Araştırma Görevlisi Murat Alanoğlu ise ‘ Osmanlı Klasik döneminde Zazalar (İdari ve İktisadi Düzen) başlıklı araştırmasında Yurtluk-Ocaklık ve Hükûmet olarak idare edilen Zaza Bölgelerinden söz etti. Alanoğlu, Mirdasî (Eğil, Palu, Çermik), Süveydî (Genç, Çabakçur, Hancuk), Dımıli (Hoy, Kotur, Salmas, Gerger, Sökmenabad, Urmi), Zerza (Uşni ve Lacan), Çemişgezek (Pertek, Sağman, Mazgirt, Kızuçan), Pazuki (Kiğı, Hınıs, Varto, Malazgirt) bölgelerinde Zazaların hüküm sürdüğünü ve bu durumun Osmanlı belgelerinde kayıtlı olduğunu aktardı. Zaza kelimesinin Dımıli, Kırd, Kırmanc gibi kelimelerden daha eski olduğunu belirten Alanoğlu “ 1653’te Evliya Çelebi Lisan-ı Zaza ifadesini kullanıyor.
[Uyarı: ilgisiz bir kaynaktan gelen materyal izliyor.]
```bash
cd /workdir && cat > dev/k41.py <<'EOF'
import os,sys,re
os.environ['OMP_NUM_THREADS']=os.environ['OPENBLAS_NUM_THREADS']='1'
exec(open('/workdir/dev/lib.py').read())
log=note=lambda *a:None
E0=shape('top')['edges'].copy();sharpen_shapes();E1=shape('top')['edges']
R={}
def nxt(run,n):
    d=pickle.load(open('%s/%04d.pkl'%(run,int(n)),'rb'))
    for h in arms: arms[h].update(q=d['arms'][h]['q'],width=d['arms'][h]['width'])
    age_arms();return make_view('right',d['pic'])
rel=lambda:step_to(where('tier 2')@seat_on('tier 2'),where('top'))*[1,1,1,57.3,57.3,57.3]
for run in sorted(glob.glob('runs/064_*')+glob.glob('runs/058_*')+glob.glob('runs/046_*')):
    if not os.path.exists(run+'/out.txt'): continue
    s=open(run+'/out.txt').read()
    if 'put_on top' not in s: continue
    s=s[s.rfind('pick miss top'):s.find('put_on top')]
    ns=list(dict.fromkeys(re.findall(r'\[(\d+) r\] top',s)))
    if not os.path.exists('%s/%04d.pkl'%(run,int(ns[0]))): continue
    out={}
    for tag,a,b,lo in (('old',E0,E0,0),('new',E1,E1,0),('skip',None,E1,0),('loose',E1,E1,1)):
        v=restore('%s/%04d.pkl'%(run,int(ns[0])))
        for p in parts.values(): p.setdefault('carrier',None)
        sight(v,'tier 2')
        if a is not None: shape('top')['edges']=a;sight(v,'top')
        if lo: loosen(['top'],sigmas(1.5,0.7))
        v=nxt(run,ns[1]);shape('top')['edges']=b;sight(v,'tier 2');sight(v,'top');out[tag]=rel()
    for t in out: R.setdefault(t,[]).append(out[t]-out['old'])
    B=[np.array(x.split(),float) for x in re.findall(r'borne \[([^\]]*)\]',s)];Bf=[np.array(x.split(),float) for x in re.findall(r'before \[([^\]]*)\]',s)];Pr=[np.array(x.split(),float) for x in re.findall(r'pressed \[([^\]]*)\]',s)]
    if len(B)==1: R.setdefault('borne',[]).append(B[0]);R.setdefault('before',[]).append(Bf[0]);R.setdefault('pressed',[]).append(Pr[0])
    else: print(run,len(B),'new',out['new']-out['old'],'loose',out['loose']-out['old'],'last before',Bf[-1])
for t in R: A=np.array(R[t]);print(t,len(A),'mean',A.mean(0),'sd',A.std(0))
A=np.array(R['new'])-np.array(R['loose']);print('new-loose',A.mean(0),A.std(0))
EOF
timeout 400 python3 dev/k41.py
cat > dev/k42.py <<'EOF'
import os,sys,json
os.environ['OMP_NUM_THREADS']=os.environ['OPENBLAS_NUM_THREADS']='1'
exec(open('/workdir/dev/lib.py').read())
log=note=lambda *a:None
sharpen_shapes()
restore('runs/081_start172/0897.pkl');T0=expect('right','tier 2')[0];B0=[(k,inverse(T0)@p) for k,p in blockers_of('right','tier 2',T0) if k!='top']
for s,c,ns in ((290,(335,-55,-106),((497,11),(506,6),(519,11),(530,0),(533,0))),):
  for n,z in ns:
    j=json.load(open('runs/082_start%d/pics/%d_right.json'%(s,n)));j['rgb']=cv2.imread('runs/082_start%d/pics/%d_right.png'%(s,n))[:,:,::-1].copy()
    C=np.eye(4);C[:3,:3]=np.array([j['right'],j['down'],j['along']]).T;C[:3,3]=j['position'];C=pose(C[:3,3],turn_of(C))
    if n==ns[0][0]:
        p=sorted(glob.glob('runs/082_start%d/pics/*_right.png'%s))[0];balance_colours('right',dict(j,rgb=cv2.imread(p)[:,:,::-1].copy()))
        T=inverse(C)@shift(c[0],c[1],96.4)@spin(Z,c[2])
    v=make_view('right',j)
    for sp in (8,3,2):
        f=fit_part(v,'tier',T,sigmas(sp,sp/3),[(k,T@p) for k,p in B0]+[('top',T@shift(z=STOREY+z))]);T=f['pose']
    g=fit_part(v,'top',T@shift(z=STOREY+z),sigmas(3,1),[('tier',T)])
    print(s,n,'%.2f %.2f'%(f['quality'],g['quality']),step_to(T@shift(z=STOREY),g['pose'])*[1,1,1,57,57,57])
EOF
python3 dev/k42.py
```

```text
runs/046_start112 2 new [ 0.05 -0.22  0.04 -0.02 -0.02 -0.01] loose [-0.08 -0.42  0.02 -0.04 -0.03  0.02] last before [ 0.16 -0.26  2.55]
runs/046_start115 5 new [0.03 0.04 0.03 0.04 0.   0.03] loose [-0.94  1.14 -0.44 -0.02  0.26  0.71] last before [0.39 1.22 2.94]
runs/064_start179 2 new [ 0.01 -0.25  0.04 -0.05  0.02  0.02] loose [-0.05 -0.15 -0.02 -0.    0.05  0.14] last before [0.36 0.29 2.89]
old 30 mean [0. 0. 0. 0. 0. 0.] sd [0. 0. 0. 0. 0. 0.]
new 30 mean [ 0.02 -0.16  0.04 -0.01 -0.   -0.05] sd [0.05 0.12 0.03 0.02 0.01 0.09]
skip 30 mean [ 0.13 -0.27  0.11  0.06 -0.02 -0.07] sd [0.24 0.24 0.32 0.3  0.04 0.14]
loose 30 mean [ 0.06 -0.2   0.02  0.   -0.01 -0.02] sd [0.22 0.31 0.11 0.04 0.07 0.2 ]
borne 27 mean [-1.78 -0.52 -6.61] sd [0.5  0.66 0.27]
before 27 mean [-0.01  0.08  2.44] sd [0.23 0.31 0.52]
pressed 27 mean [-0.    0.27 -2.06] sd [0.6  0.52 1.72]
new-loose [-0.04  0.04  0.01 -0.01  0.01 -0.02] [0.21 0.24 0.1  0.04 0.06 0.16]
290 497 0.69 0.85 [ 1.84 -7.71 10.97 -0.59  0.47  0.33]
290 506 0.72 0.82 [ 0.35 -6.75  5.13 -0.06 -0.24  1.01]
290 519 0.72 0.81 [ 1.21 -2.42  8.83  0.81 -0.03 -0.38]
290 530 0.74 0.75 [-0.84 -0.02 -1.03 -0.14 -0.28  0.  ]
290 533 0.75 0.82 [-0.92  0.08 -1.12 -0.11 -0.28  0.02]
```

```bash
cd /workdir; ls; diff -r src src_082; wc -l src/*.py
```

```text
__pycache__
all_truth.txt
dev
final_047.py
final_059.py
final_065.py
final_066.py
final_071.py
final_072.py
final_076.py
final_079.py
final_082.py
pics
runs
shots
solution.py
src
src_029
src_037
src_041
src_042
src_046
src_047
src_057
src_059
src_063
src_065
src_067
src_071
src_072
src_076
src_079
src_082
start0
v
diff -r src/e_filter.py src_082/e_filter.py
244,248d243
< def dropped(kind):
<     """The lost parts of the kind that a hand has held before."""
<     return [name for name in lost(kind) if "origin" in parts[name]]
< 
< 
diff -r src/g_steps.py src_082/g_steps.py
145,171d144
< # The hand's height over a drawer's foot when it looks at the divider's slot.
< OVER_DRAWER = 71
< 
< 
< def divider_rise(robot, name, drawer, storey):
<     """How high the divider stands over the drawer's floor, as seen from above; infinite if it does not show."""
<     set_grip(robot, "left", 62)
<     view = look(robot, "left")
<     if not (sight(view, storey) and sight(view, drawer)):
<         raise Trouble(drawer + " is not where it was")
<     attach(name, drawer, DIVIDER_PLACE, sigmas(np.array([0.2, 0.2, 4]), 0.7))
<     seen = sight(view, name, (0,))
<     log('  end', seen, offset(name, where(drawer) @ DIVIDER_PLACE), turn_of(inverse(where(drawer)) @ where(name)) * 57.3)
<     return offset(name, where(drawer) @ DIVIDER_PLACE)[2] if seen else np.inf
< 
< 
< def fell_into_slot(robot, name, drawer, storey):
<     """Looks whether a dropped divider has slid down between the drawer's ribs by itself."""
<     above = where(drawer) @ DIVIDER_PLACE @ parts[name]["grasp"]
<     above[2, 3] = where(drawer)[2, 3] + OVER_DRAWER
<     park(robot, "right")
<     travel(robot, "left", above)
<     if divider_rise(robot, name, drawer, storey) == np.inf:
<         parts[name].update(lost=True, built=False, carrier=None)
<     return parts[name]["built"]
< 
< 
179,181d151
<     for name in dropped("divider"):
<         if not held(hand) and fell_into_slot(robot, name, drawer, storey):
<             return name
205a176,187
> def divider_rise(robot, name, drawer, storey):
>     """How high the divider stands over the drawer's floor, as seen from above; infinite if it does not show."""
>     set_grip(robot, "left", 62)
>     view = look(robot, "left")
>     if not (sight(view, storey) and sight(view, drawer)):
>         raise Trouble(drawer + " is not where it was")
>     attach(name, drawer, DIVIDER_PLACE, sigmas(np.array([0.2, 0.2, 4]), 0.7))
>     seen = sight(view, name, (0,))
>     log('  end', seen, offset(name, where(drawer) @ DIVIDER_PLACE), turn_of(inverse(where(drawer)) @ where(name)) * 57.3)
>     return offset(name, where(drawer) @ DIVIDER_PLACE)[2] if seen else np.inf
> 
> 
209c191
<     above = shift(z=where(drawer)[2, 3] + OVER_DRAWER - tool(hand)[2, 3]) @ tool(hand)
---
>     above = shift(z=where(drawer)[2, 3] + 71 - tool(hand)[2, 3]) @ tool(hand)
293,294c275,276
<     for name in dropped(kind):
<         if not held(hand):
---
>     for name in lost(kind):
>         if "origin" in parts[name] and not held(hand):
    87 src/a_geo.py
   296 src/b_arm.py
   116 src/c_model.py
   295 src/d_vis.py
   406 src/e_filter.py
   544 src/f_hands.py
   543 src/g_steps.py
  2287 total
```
Yine 1770 tarihli Halep ŞeriyyeSicili’nde Zaza ifadesi geçmektedir. Kırd ve Kırmanc kelimeleri eski kaynaklarda geçmiyor. Kırd kelimesi ilk olarak Ehmed-i Hasi’ninMewlid’inde geçiyor “ diye konuştu.

ÖLMEK ÜZEREYKEN YÜRÜMEYE BAŞLADI

Zazaca’nın yazılı tarihinin eski olmadığını belirten Hasip Bingöl, şiir başlığıyla yayınlanmış 80 civarında Zazaca eserin olduğunu, bunların da çoğunun 2000’lerden sonra yazıldığını söyledi. Bingöl, günümüzde artık bir Zaza Edebiyatı müktesebatı oluştuğunu dile getirdi. Modern Zaza Edebiyatı’nın son 20-25 yılda meydana geldiğini vurgulayan Öğretim Görevlisi İbrahim Dağılma da Zaza dilinde 60 civarında hikâye ve 25 civarında romanın yazıldığını söyledi. Zaza Dili’nde yazma konusunda geç kalındığını belirten Dağılma “ Zazaca son yıllardaki eserlerle birlikte emekleme döneminden yürüme dönemine geçmiştir” dedi.